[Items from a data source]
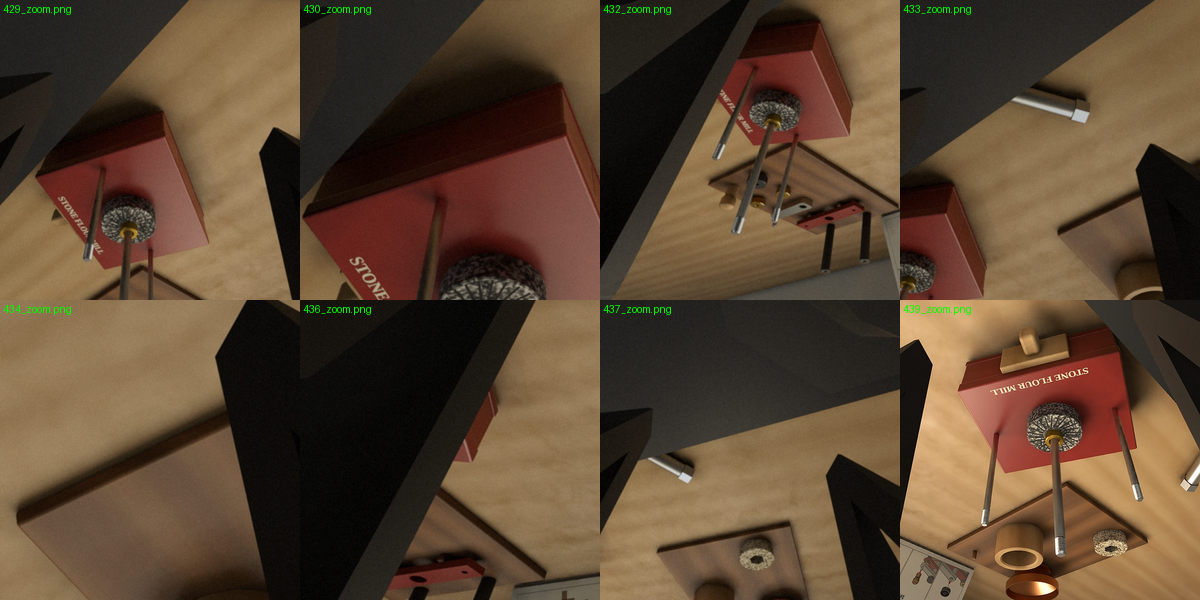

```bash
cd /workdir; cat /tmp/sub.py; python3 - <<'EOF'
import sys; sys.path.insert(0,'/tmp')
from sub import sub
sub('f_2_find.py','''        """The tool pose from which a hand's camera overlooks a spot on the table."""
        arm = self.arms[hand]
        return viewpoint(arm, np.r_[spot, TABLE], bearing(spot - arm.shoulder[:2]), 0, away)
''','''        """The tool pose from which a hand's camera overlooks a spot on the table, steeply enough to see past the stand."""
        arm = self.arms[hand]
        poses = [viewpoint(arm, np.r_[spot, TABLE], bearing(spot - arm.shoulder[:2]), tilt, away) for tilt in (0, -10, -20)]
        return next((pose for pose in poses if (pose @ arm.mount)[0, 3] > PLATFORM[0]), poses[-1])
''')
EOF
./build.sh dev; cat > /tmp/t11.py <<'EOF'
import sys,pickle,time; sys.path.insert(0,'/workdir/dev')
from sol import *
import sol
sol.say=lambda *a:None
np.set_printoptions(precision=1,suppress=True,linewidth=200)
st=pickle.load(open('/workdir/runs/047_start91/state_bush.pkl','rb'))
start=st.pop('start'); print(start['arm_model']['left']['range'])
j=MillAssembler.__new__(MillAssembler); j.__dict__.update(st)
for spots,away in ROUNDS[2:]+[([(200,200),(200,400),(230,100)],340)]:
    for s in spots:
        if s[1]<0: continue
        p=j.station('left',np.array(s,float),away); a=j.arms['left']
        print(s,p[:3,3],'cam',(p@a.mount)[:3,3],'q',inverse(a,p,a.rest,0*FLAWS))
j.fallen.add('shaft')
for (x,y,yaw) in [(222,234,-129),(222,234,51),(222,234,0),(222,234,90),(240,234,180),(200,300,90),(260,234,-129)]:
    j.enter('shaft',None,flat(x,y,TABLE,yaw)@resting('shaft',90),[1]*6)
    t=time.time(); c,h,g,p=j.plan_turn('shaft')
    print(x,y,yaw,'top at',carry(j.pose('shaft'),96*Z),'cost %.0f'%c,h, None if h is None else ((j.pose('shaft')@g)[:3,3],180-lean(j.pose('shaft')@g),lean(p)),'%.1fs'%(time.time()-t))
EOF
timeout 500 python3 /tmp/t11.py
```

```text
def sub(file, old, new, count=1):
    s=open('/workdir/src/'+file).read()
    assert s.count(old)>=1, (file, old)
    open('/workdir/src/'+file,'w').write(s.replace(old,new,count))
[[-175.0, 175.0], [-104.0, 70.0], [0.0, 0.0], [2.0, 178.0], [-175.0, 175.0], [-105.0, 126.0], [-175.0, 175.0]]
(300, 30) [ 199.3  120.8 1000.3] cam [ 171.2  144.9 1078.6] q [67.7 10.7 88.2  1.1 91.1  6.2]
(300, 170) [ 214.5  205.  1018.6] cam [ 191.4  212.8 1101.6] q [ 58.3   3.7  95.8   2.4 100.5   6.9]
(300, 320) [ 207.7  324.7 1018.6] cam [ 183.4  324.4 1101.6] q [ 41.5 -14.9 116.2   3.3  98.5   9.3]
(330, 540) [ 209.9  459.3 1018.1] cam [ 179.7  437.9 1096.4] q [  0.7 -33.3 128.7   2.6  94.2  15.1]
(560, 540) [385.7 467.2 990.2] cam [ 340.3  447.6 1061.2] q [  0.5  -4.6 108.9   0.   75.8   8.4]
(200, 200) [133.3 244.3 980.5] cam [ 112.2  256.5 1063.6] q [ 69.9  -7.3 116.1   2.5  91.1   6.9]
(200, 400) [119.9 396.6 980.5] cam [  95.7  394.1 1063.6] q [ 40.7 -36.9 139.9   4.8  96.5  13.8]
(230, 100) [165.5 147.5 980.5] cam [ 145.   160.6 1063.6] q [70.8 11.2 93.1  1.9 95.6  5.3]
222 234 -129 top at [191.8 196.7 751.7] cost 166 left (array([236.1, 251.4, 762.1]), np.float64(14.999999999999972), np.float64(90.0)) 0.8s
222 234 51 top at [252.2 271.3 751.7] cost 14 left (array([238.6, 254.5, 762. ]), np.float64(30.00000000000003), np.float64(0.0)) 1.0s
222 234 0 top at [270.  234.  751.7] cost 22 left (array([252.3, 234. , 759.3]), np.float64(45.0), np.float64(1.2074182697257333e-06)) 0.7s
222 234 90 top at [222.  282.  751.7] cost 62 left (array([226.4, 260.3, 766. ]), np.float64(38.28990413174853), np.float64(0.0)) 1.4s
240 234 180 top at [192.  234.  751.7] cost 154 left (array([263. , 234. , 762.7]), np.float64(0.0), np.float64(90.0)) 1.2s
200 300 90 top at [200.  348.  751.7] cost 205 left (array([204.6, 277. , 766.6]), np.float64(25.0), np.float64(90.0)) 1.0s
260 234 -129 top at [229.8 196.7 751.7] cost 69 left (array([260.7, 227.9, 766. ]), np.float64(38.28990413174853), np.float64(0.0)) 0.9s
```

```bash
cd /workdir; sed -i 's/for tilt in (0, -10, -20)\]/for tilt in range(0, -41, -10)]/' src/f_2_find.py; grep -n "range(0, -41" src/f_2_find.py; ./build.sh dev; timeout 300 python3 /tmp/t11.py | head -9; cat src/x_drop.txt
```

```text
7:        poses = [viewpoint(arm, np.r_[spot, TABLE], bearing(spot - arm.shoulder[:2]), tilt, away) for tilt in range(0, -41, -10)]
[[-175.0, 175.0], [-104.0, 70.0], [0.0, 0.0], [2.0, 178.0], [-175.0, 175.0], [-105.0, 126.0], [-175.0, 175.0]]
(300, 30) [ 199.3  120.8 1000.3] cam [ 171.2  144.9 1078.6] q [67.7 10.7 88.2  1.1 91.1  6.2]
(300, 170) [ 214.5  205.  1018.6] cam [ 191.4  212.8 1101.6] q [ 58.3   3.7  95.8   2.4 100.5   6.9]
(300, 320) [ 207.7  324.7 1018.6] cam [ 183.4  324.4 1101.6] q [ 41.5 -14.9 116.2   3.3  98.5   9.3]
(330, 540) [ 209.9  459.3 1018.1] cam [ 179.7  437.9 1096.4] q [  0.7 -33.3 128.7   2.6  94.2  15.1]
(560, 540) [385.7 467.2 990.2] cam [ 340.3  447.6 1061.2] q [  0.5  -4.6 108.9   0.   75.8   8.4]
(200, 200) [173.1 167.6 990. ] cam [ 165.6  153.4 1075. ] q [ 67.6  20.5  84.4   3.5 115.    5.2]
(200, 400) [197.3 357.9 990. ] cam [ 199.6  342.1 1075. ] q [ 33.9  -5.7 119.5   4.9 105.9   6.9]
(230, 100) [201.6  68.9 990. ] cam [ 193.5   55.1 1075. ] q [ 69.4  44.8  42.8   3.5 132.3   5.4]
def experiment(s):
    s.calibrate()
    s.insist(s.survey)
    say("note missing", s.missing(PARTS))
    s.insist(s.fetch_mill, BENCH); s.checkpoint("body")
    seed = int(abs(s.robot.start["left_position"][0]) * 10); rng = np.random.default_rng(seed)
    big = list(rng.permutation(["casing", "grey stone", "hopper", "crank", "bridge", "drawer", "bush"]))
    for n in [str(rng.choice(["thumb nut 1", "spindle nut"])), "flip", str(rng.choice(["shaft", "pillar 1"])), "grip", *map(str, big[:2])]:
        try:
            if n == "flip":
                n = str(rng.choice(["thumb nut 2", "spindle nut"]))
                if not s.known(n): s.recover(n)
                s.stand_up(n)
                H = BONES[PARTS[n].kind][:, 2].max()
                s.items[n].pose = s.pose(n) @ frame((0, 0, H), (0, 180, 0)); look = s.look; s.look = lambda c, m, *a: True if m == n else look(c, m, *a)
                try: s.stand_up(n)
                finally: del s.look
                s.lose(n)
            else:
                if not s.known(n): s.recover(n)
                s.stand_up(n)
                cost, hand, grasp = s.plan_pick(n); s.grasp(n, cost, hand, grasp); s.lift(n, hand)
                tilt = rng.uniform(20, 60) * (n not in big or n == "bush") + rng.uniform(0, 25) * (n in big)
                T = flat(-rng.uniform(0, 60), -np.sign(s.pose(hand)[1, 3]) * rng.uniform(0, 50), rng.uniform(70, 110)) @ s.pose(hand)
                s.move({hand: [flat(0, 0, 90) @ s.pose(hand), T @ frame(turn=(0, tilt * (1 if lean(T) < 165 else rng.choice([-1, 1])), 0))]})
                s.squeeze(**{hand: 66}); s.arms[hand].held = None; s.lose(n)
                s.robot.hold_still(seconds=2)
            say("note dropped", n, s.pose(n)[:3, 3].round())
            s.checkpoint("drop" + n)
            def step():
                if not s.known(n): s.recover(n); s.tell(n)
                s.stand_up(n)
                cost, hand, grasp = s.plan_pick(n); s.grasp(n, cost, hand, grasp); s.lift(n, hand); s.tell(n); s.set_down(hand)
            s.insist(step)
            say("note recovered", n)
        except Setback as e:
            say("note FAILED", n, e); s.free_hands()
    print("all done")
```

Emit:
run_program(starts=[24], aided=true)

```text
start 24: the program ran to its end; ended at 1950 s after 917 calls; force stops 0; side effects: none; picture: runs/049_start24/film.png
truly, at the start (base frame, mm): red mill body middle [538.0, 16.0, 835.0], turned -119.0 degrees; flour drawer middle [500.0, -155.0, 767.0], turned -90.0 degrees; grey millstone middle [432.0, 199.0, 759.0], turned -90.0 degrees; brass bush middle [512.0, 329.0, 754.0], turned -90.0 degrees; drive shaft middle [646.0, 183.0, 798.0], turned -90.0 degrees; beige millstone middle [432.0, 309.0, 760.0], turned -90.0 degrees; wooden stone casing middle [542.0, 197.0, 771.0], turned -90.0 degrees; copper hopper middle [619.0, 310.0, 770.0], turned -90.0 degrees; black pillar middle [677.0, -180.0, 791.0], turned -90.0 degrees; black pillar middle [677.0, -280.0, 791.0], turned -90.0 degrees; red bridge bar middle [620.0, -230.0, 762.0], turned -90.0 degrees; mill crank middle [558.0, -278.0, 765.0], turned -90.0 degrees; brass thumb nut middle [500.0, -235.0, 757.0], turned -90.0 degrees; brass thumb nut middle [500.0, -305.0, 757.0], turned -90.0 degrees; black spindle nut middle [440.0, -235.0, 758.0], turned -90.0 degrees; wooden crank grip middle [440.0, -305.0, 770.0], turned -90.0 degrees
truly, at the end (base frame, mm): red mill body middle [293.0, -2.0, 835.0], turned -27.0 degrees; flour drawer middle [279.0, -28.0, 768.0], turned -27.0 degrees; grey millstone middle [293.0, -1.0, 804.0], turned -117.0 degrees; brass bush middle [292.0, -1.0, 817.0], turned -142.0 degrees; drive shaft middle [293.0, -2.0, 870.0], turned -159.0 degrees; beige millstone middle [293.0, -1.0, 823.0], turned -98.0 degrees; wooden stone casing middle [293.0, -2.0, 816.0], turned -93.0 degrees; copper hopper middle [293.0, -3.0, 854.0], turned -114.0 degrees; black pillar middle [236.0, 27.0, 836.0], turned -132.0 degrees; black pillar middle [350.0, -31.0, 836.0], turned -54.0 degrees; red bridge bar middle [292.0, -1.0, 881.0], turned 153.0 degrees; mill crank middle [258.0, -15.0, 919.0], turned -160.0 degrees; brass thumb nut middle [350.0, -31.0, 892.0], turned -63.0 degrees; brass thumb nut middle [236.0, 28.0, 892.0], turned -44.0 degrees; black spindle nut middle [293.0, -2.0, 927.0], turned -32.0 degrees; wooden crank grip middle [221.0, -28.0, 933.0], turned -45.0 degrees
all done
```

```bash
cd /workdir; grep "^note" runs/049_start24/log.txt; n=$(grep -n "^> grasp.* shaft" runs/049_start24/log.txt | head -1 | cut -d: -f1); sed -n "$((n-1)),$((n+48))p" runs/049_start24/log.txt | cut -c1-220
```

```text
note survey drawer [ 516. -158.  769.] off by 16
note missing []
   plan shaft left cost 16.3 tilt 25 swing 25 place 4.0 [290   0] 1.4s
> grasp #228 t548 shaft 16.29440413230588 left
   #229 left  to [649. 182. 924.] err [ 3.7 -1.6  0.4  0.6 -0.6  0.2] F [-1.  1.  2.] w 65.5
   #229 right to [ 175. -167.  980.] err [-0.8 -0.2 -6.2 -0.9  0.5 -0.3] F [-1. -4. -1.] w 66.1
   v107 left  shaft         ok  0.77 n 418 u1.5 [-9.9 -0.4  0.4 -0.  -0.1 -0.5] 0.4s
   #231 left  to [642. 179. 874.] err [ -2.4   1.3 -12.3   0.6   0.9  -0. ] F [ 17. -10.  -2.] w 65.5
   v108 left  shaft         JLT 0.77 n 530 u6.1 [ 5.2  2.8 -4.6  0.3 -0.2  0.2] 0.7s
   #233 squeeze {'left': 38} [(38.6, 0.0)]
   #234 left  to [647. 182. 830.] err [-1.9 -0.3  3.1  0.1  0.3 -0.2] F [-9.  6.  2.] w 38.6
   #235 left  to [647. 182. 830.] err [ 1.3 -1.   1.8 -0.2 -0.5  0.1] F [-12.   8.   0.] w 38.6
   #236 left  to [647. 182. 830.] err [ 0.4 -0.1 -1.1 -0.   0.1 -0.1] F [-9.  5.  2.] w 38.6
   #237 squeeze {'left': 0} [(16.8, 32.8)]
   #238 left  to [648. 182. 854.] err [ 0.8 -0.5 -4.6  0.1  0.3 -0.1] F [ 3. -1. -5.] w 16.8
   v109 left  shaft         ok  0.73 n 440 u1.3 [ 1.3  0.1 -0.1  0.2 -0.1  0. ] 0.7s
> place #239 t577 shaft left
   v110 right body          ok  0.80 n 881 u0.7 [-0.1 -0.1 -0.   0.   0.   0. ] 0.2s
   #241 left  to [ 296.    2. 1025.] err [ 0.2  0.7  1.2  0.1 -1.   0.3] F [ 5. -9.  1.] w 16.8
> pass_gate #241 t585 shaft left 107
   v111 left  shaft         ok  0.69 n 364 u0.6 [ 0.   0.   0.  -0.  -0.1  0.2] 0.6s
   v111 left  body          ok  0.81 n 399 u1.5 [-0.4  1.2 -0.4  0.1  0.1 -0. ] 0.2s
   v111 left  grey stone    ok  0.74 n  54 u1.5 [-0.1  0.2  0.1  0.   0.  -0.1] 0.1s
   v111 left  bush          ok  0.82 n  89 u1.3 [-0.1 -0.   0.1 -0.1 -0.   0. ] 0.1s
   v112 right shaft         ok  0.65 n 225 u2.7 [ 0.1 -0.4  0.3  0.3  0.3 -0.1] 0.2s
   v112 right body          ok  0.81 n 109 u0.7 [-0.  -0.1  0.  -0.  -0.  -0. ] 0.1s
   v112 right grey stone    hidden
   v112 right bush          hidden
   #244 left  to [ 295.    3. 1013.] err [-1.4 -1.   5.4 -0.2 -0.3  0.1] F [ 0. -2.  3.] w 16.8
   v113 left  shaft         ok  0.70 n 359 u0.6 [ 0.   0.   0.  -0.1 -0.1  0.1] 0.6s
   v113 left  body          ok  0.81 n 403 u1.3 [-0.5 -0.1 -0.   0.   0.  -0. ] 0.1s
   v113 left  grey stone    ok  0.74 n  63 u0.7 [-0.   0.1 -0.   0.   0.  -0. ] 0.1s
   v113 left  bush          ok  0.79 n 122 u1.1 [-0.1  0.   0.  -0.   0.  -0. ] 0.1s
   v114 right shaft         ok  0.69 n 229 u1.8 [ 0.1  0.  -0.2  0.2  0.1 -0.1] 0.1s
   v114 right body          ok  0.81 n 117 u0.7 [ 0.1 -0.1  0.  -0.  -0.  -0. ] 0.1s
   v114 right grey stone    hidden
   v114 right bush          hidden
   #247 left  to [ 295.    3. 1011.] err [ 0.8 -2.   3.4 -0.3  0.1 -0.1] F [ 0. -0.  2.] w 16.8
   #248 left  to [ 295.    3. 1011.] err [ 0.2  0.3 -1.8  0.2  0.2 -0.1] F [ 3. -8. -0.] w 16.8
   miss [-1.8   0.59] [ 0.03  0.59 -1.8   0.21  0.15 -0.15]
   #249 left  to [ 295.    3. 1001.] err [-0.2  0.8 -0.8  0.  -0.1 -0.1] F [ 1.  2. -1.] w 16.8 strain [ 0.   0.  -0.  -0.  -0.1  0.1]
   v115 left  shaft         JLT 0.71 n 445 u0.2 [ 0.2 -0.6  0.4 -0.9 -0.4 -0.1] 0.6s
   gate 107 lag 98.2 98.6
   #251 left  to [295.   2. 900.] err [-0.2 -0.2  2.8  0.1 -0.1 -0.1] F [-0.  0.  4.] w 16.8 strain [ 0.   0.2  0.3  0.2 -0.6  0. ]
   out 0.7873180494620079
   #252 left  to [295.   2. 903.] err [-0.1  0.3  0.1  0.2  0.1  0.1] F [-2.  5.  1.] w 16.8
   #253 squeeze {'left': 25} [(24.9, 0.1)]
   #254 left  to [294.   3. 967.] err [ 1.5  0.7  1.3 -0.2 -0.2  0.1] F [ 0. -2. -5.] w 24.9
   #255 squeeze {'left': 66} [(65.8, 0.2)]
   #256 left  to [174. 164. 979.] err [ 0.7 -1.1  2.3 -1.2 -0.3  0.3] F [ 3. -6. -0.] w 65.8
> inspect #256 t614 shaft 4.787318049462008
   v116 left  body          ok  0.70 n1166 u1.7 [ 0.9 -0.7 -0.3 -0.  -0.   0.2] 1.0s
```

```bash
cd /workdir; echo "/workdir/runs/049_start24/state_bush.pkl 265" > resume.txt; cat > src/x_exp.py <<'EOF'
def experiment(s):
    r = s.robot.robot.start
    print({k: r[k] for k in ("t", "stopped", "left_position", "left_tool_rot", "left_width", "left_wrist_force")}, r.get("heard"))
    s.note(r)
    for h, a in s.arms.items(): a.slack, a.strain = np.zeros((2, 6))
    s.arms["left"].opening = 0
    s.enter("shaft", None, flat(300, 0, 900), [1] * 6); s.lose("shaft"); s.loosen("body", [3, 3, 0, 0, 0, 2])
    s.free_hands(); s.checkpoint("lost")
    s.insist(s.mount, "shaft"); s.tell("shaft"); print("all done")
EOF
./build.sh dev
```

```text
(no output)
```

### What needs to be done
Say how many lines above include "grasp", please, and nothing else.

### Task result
4